Five years on from its publication, Pope Francis has ‘updated’ his encyclical Laudato si’ on care for our Common Home, issuing a series of tweets this week to explain the heart of the Church’s vision of integral ecology.
With the hashtag #LaudatoSi5 – to mark the fifth anniversary of the historic text – the pontiff began his catechesis on Twitter May 16 with a invitation:
“Let us care for all of creation, which is a gift of the good God, our Creator. Let us celebrate Laudato si’ Week”.
After that encouragement to care for the divine presence in the world around us, on May 17 the Pope issued a call to action:
“I urgently appeal for renewed dialogue about how we are shaping the future of our planet. We need a conversation which includes everyone, since the environmental challenge we are undergoing, and its human roots, concern and affect us all”.
That focus on the need for “everyone” to get involved for the future of the planet the Pope then carried into his May 18 tweet:
“All of us can cooperate as instruments of God for the care of creation, each according to his or her own culture, experience, involvements and talents”.
On May 19 Francis adopted a more reflective tone, with a message worthy of his namesake, the patron saint of ecology and animals, St. Francis of Assisi:
“When we can see God reflected in all that exists, our hearts are moved to praise the Lord for all his creatures and to worship him in union with them”.

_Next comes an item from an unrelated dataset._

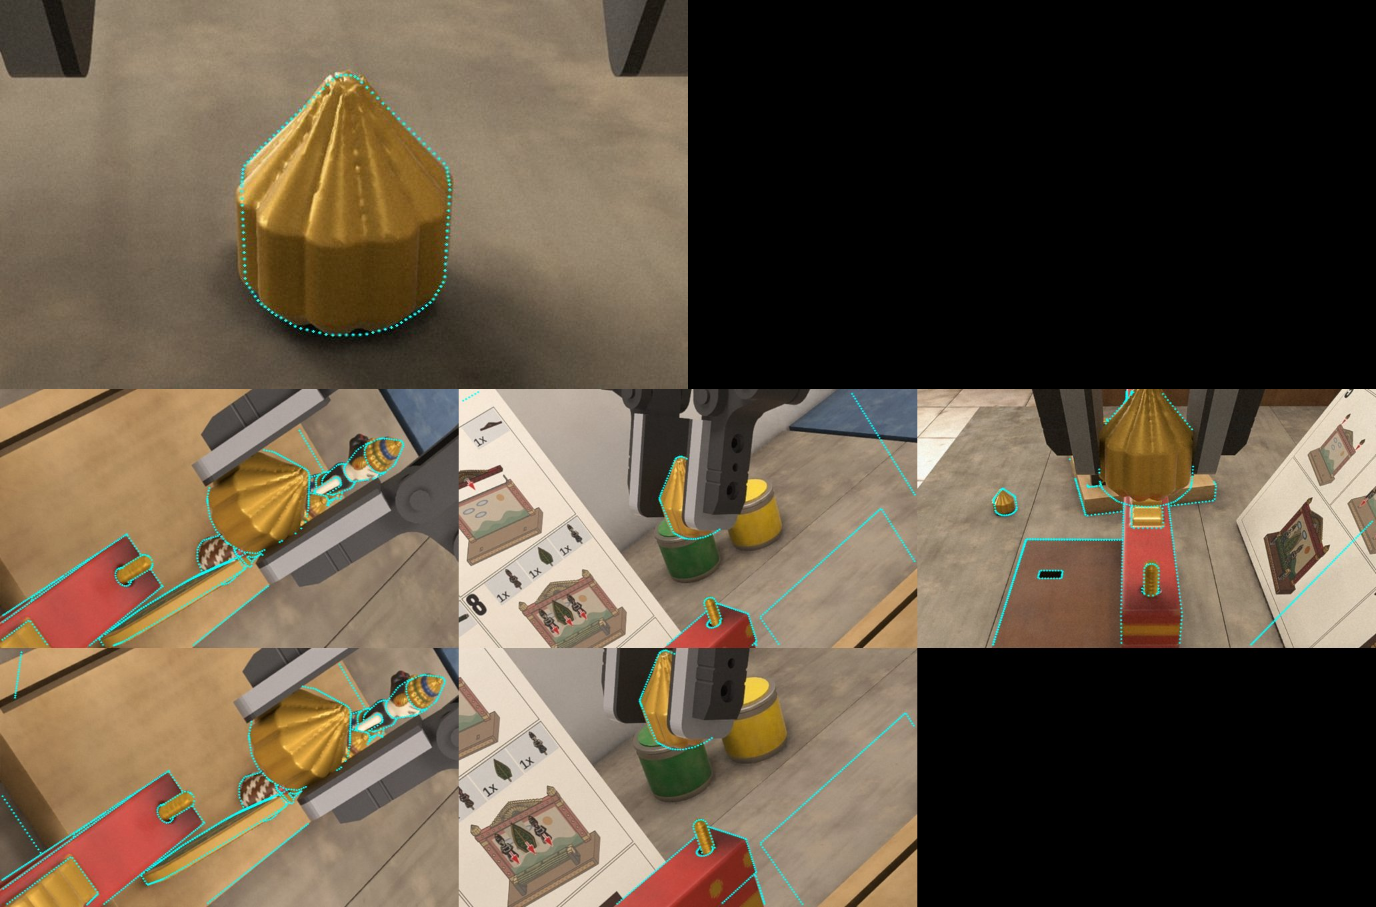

On May 20 at the Wednesday General Audience, the Pope continued his cycle of catecheses on prayer, with a meditation on, as he put it, “the mystery of creation”.
“If life’s events, with all their bitterness, sometimes risk choking the gift of prayer that is within us, it is enough to contemplate a starry sky, a sunset, a flower…, in order to rekindle a spark of thanksgiving”, Francis said in that moving address, later following up with another beautiful thought on Twitter:
“The human person grows more, matures more and is sanctified more to the extent that he or she enters into relationships, going out from themselves to live in communion with God, with others and with all creatures”.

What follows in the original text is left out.